Все это касалось (и, разумеется, прежде всех) того человечишка, который по субботам старательно сам выдавал приятелям и приятельницам книжечки из известного разлюбезного, не дай бог как поцарапанного шкафа и, как учитель, спрашивал строго у каждого, кто являлся менять книжки, содержание прочитанного. Попробуй не расскажи ему, сбейся, соври чего, - он, этот человечище, знает в шкафе полки наизусть - получишь вместо новой книжки кукиш, а то и порядочного тумака в загорбок - иди и читай, что прежде взял, сюда и не заглядывай, пока не сумеешь рассказать старой книги.
Эх, доведется, непременно доведется настоящим читарям-расчитарям, книгоедам понюхать, поглотать книжек из соснового высоченного шкафа! Может, и даже наверное, привалит такое счастье, что сжалятся, расщедрятся хозяева народной библиотеки и дадут взрослую книгу, из тех самых таинственных "романов", которые любит почитывать дяденька Никита Аладьин. Что в них там написано, в романах?
Хоть и любо-дорого торчать возле мужиков, открывать тайну пастуха Сморчка, слушать занятные - сразу и не раскусишь - насмешливые побывальщины дяди Оси Тюкина, руготню проходящих солдат; хоть и приятно глохнуть от споров и смерть как хочется, чтобы люди загорелись звездами, исполнились мужичьи желанья-требования и в селе, нет, по всему русскому царству-государству, ну просто-напросто на всем белом свете люди зажили по-доброму, по-хорошему, красиво и богато, как складно толкует сейчас пастух Сморчок; пусть без царя (о царе как-то уже не думается, и парнишку-наследника в коротких штанах и матроске навыпуск не жалко), да, без царя пускай, но разбить, победить немцев, воротить солдат по домам; хотя все это самое дорогое, главное, от чего замирает, падает и, подскочив к горлу, стучит Шуркино сердце, без чего он не может, кажется, теперь жить, что постоянно его наполняет, волнует, радует, огорчает, но при всем том нельзя вовсе забыть о книжках.
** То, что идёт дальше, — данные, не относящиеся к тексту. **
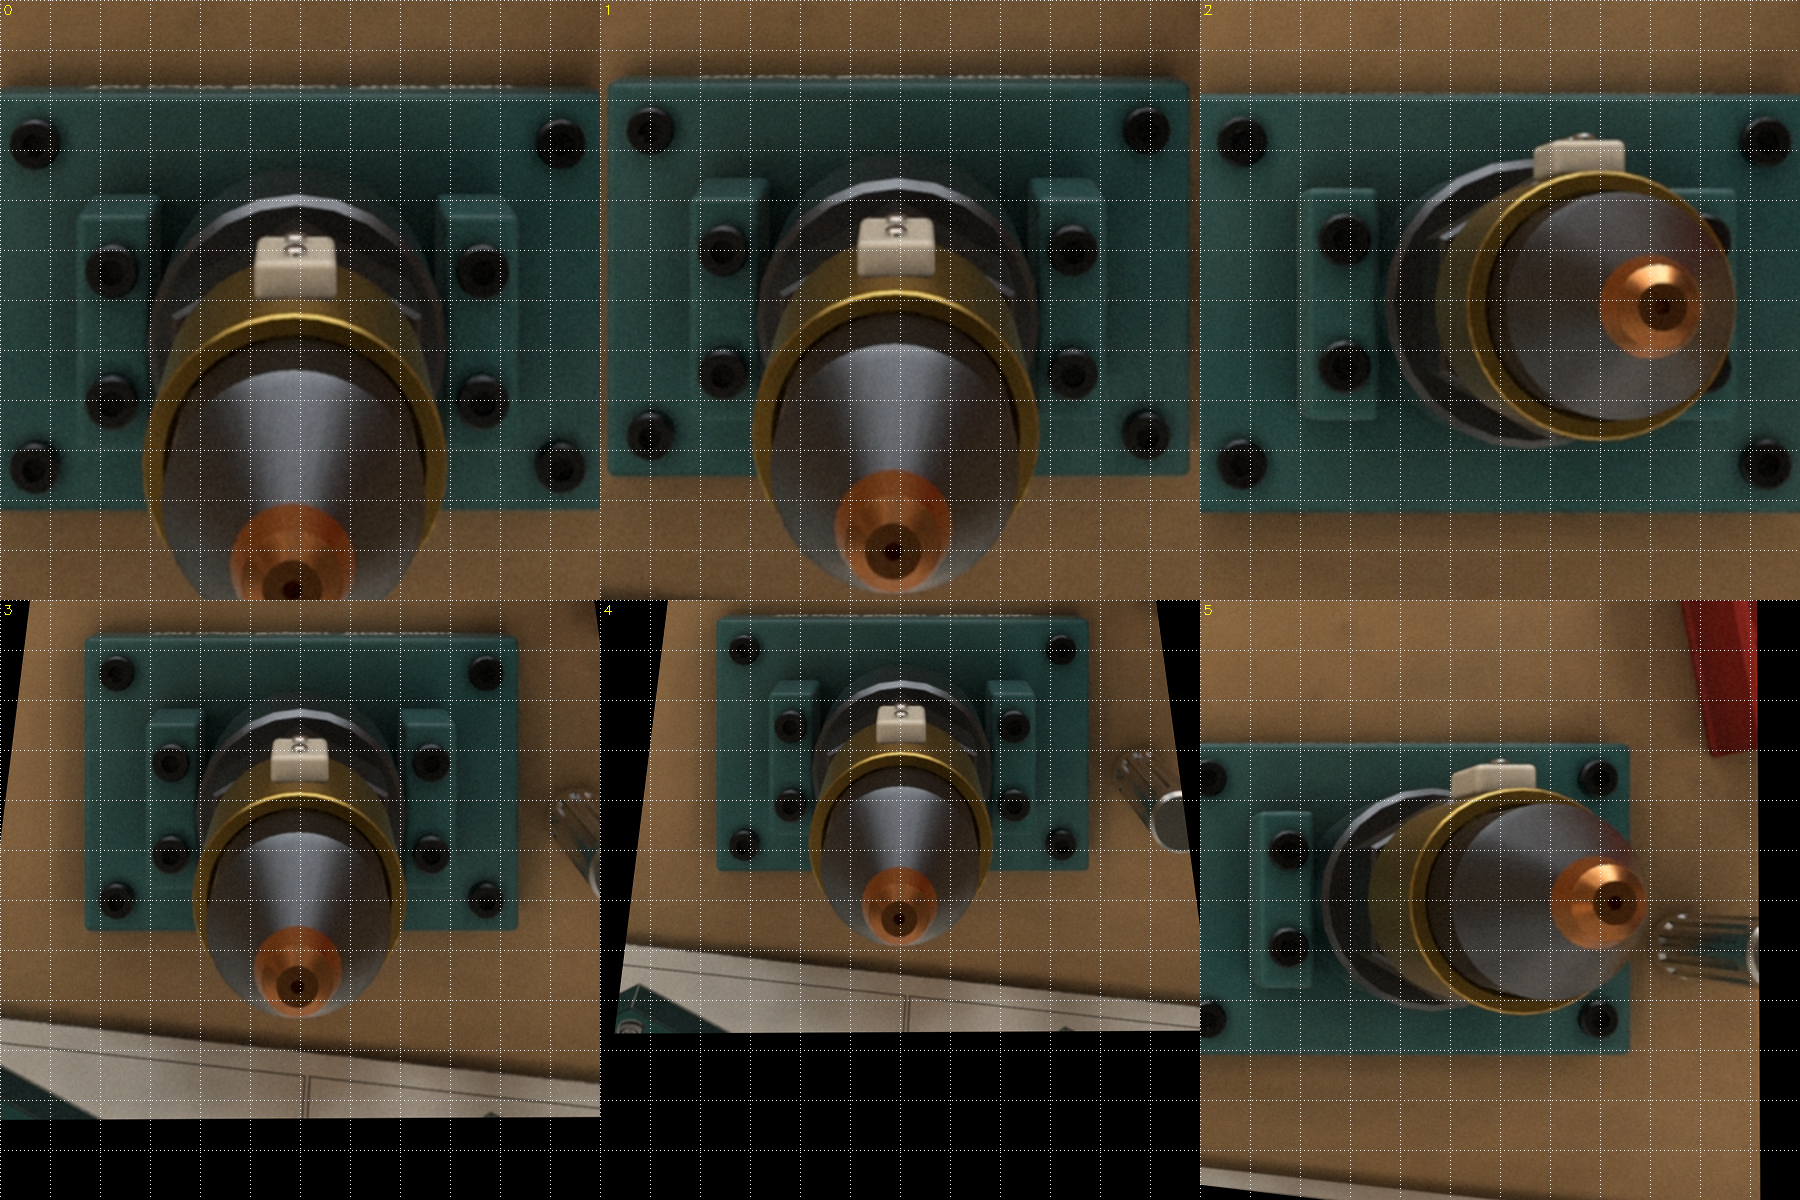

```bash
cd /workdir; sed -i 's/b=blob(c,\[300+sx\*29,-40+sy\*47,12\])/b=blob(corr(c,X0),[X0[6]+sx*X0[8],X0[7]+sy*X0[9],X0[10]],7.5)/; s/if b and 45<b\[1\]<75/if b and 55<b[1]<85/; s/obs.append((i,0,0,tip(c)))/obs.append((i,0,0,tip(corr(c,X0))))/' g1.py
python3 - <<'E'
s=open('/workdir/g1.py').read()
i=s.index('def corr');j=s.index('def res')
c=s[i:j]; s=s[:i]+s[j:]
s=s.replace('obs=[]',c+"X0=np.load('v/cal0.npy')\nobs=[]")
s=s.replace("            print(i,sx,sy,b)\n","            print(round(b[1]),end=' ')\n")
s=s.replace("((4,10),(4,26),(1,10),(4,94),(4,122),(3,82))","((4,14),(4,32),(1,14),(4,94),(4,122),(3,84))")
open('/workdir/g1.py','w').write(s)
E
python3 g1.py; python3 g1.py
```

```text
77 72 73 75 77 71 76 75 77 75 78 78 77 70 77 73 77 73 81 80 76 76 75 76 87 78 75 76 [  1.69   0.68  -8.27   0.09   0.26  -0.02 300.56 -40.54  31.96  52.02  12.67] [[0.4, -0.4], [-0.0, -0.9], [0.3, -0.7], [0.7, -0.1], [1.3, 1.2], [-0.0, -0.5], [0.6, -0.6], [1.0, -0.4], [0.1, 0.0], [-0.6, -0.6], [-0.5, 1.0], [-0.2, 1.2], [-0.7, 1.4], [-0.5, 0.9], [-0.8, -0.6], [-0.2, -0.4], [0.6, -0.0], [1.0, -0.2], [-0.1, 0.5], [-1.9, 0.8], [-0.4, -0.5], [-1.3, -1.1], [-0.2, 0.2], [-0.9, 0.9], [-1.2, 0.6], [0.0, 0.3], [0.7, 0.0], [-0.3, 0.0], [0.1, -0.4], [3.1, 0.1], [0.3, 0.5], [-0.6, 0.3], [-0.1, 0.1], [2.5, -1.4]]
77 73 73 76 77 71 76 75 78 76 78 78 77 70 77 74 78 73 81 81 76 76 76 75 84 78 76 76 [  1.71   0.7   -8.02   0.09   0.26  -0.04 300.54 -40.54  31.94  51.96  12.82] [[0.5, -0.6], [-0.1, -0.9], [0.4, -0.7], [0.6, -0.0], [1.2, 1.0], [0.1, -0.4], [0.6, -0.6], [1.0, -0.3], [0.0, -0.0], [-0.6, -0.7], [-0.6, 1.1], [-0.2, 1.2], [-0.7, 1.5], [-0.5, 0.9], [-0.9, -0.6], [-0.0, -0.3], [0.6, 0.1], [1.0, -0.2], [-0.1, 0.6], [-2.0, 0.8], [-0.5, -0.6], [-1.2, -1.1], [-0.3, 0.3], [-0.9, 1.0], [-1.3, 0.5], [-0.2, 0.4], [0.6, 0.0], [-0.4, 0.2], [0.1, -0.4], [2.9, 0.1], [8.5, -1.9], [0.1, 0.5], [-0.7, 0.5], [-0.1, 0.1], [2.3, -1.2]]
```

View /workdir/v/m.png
Может быть, именно по всему этому они и вспоминаются.
Вот зачнут мужики сердито читать газетку, которую им оставил "на память" раненый солдат, отдыхавший на бревнах, под липами, и примутся вырывать подарок из рук друг у дружки, такое загорится у них неизвестно почему нетерпение. Дай каждому взглянуть, так ли написано, может, там, в листке, еще чего есть, надобно все увидеть собственными глазами, они не обманут. Сердито коверкая слова, матюгаясь потихоньку от труда и смеясь, вспотев, но таки прочитает про себя и вслух, громогласно, торжествующе Косоуров или кто другой, грамотный: нет, не врет раненый служивый, и Егор Михайлович, спасибо, не обманывает, вычитывая, - эвон что стали пописывать правильное. Надо, слышь, чтобы все земли помещиков отошли к народу в собственные руки. Как это сварганить? Да очень просто: самим немедленно брать землю и распорядиться правильно. Надо, чу, солдатам помочь мужику.
- Смотрите-ка, наш Косоурыч скорехонько заучил газетку, чисто молитву!
- По душе пришлась, справедливая. Я эту молитву согласен день-ночь долбить, не вставая с колен.